Malignancy was confirmed in 13/13 PIRADS=5 tumors, 27/35 PIRADS=4 tumors, and 1/4 PIRADS=3 tumors (Figure 2). The majority of biopsy needles (70%) were deflected at
the margin of tumors on confirmatory MRI. (Figure 1) Overall, 68% (66) of biopsies were
positive for disease. The mean percentage of positive cores was 62% for central biopsies and 43% for marginal deflections. Few patients (n=3) were upgraded following MRI-guided and tumor-targeted biopsy to high-risk Gleason 8 disease. Four of 35 PIRADS=4 lesions had false negative biopsies confirmed with subsequent
sampling, and the remainder were suspected marginal miss. All false negative samples occurred with dense tumors ≤1.2cm whereby
needles were all deflected at the margin of the tumor. The negative biopsy rate fell from 40% for targets
with single sampling to 13% for those with multiple sampling. Cores visualized
at the centre of a tumor yielded a negative rate of 11%, while cores
visualized at the deflected margin of the tumor yielded a negative rate of 42%.
Discussion
Current standard of care prior to definitive local therapy includes 12-core TRUS-guided biopsy to establish the diagnosis of prostate cancer, and characterize the underlying histopathologic profile.
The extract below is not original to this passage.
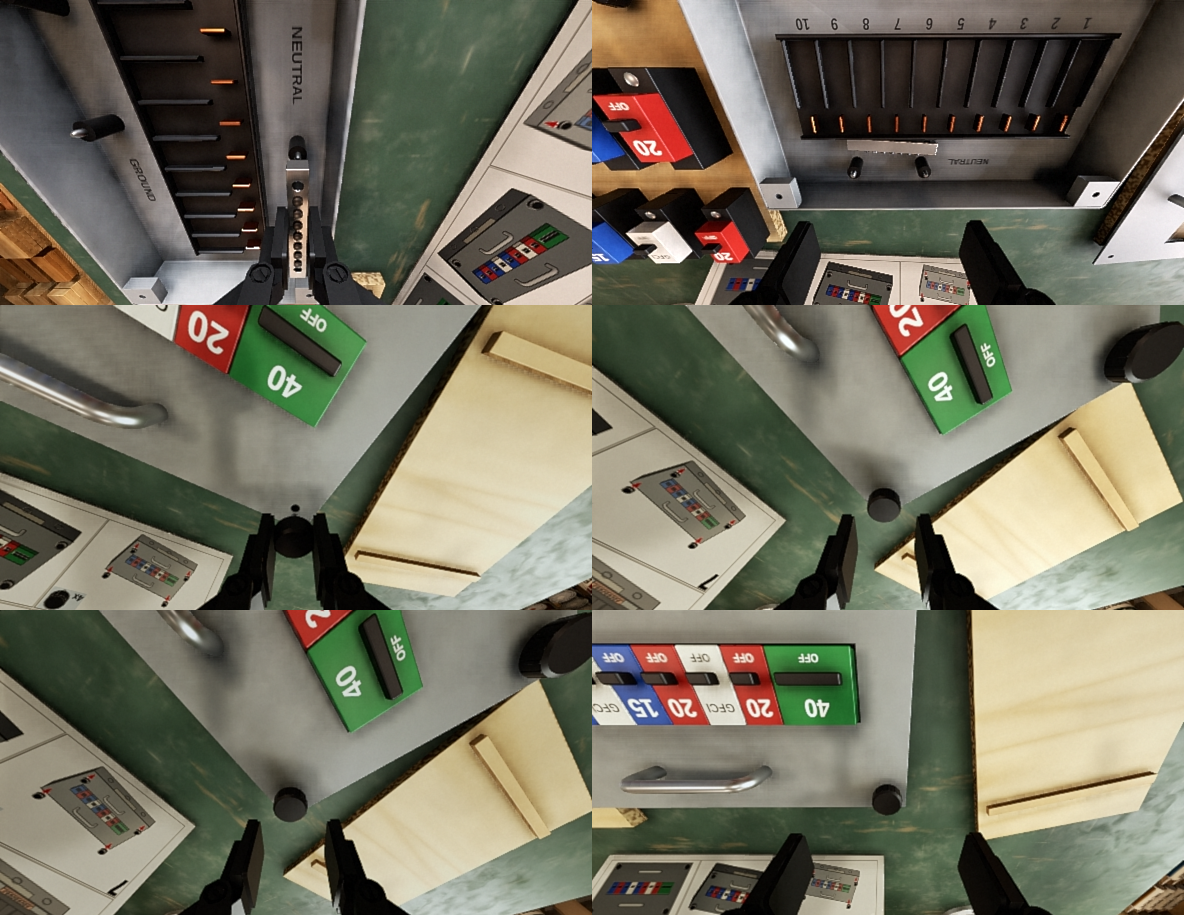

MRI in increasing performed prior to local therapy to guide focal dose-painting strategies. We find that the value of supplementing with and MRI-guided and tumor-targeted biopsy is limited when boosting PIRADS 4-5 disease. The probability of a false-positive PIRADS 4 lesion on MRI is lower than the probability of sampling error on directed biopsy due to targeting inaccuracies incurred through needle deflection by tumors.
Conclusion
The results of this study
suggest biopsy confirmation of PIRADS=5 lesions is not be necessary in the
treatment planning process for focal therapy, and of limited impact for PIRADS=4 lesions.
Our observation of needle deflection by tumours when performing
trans-perineal biopsy highlights errors in limited sampling, and potential challenges
if using an MRI-directed approach through TRUS/MRI fusion. Strategies to mitigate this problem
in small (<1cm) dense tumors include online MRI guidance with imaging confirmation of successful central tumor targeting, and/or multiple sampling.
Acknowledgements
CM Supported in part by a CIHR new investigator award. This study was funded by the Canadian Cancer Society, and the Ontario Institute for Cancer Research through matched funding by Hologic Inc.References
(1) Bauman G, Haider M, van der Heide UA, Ménard C. Boosting imaging-defined dominant prostatic tumors: a systematic review. Radiother Oncol. 2013 Jun;107(3):274-81.
(2) Ménard C, Iupati D, Publicover J, Lee J, Abed J, O'Leary G, Simeonov A, Foltz WD, Milosevic M, Catton C, Morton G, Bristow R, Bayley A, Atenafu EG, Evans AJ, Jaffray DA, Chung P, Brock KK, Haider MA. MR-guided prostate biopsy for planning of focal salvage after radiation therapy. Radiology. 2015 Jan;274(1):181-9.